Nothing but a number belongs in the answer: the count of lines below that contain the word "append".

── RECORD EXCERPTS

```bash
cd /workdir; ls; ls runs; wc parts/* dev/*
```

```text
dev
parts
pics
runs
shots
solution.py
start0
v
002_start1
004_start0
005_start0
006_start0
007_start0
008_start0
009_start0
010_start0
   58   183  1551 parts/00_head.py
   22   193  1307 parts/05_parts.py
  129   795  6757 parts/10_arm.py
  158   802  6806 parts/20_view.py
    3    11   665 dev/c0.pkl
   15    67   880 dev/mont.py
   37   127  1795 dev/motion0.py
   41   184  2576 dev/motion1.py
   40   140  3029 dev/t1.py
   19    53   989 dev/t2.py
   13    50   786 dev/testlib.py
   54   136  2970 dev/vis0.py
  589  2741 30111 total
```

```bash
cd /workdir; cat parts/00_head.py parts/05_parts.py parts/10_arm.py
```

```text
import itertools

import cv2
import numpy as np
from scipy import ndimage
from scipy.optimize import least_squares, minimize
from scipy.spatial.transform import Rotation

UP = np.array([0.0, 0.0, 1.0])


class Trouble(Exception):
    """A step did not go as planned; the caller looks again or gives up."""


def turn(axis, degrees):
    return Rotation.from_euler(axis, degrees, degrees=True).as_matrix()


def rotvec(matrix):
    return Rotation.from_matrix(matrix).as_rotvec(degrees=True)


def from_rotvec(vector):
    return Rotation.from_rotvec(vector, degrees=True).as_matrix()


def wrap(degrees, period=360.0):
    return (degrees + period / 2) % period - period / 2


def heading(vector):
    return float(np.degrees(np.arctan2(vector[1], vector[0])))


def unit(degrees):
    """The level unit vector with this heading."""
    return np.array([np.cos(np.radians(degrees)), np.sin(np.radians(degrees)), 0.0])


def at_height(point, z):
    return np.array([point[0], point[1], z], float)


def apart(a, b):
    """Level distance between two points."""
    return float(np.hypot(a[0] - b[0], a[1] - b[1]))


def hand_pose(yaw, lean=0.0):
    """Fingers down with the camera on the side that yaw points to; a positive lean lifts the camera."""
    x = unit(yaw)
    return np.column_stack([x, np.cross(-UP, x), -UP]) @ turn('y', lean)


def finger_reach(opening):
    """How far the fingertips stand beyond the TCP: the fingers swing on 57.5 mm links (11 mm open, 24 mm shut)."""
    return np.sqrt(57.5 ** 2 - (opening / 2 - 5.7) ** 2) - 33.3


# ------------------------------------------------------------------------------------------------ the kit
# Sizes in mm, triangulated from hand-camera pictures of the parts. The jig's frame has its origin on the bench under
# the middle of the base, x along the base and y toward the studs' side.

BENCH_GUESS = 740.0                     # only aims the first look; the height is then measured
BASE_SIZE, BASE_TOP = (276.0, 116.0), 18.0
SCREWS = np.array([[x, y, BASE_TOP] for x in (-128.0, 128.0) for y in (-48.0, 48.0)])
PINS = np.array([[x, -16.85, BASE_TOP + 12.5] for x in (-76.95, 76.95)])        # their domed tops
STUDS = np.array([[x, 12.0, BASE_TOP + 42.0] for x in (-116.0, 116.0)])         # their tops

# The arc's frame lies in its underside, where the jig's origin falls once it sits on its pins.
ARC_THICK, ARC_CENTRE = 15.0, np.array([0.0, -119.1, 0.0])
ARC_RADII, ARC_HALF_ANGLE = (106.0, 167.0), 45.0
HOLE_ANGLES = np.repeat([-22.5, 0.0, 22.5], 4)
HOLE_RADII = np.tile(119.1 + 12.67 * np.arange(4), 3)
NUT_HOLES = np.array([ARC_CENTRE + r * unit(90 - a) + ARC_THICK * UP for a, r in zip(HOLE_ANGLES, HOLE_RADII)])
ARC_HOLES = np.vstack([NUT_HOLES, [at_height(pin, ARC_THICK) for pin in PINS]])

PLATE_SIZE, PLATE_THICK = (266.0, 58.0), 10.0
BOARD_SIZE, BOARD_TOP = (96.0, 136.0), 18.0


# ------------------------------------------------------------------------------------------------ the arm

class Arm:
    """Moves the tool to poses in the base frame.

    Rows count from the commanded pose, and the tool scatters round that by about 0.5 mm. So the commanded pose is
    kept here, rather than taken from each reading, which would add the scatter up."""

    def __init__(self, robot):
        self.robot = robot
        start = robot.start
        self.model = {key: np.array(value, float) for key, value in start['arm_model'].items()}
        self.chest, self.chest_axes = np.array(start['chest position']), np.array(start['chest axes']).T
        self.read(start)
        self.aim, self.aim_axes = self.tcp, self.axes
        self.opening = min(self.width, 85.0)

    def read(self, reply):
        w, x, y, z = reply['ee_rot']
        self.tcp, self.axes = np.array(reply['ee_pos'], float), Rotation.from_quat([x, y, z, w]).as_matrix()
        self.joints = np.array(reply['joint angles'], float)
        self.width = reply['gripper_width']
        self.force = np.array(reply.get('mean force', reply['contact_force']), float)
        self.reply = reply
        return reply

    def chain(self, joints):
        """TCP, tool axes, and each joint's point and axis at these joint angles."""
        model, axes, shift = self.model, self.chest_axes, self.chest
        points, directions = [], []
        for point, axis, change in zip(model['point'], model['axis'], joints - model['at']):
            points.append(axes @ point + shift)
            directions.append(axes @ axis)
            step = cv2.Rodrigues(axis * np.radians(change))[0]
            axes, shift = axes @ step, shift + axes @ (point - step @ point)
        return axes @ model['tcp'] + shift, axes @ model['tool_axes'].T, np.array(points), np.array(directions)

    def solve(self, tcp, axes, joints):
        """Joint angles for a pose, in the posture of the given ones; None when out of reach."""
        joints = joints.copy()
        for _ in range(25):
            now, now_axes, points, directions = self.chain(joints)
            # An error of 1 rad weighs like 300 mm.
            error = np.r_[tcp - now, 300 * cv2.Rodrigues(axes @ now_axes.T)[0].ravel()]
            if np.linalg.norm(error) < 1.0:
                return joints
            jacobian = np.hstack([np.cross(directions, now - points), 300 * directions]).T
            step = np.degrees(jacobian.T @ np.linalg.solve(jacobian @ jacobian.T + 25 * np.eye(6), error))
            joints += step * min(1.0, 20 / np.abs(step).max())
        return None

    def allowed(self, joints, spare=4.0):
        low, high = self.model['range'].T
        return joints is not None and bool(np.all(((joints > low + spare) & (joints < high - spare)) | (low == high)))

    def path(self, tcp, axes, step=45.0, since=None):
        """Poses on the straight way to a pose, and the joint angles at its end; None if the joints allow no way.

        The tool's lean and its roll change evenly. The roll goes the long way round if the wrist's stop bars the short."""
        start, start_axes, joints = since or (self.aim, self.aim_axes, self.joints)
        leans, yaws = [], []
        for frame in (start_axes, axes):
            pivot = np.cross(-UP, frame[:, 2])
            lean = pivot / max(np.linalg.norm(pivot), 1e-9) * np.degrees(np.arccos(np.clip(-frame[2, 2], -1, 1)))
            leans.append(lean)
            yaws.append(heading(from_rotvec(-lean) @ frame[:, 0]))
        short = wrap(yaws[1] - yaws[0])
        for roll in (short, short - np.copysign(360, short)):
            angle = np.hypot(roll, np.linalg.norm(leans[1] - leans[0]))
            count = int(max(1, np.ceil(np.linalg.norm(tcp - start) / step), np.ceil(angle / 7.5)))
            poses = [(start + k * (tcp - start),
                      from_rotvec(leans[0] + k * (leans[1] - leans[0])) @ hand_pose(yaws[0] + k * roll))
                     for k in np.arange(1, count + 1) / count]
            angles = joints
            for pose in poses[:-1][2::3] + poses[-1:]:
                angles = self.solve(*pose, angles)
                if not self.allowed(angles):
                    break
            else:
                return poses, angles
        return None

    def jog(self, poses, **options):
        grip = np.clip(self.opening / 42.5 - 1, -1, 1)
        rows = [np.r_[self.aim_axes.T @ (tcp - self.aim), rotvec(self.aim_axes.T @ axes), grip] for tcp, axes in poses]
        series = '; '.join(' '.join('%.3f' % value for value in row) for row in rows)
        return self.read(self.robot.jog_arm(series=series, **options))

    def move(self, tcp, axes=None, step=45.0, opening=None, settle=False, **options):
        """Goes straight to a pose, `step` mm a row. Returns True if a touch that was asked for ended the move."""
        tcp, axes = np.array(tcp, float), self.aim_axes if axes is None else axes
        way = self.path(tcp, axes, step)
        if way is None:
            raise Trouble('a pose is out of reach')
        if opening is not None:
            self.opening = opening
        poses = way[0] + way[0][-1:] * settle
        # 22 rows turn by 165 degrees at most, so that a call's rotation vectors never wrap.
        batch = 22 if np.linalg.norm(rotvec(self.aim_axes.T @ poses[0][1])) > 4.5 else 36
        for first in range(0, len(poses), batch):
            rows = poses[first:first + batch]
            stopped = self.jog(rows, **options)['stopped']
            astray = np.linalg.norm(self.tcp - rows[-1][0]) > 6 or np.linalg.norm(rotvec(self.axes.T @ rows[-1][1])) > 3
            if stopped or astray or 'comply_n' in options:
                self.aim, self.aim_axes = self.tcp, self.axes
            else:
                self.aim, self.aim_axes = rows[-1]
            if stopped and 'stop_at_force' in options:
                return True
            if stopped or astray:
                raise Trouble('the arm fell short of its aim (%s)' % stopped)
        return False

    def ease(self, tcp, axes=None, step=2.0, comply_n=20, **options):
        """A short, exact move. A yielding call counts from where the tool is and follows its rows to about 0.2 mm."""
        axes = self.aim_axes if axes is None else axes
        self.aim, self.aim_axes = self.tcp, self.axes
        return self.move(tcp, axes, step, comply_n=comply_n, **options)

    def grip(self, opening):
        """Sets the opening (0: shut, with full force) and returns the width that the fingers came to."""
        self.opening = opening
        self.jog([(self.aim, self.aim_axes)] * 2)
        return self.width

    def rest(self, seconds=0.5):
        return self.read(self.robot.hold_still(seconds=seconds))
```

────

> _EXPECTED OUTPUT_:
4